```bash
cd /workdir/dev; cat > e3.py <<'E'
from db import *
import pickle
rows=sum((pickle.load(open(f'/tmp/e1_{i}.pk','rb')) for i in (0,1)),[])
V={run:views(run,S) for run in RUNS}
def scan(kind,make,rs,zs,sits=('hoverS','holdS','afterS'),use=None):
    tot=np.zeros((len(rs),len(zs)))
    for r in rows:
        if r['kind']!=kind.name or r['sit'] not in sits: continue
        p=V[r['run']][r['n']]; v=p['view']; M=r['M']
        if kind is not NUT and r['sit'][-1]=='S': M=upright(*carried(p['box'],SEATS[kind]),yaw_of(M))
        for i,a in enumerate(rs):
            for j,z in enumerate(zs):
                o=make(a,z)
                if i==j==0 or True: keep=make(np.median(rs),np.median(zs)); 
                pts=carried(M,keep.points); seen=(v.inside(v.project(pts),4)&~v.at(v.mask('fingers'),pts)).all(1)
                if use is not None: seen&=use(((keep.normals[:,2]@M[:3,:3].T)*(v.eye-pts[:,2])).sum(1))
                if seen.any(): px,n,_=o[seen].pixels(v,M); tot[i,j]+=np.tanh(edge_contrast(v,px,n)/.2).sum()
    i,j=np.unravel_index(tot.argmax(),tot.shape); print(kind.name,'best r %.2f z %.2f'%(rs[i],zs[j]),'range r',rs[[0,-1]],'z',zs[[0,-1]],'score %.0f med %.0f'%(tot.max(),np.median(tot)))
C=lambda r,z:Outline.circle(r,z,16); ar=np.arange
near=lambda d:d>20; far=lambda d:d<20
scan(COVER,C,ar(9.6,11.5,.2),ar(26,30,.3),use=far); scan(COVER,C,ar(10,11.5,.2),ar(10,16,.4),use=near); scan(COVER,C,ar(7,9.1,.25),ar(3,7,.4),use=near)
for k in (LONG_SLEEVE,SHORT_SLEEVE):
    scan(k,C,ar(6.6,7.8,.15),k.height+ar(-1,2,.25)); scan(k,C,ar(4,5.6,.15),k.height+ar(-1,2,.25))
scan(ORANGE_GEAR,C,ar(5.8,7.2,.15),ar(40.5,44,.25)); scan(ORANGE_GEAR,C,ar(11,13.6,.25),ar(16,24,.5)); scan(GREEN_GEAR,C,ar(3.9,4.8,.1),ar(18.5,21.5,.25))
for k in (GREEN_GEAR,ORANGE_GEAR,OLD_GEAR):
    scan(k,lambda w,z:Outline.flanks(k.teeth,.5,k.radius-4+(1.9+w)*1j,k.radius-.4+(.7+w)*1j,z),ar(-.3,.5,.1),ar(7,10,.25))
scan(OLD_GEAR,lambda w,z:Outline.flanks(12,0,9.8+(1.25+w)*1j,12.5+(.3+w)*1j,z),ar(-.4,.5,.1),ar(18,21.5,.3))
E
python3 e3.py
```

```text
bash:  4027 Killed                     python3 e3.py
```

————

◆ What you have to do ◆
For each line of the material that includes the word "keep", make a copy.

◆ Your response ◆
                if i==j==0 or True: keep=make(np.median(rs),np.median(zs)); 
                pts=carried(M,keep.points); seen=(v.inside(v.project(pts),4)&~v.at(v.mask('fingers'),pts)).all(1)
                if use is not None: seen&=use(((keep.normals[:,2]@M[:3,:3].T)*(v.eye-pts[:,2])).sum(1))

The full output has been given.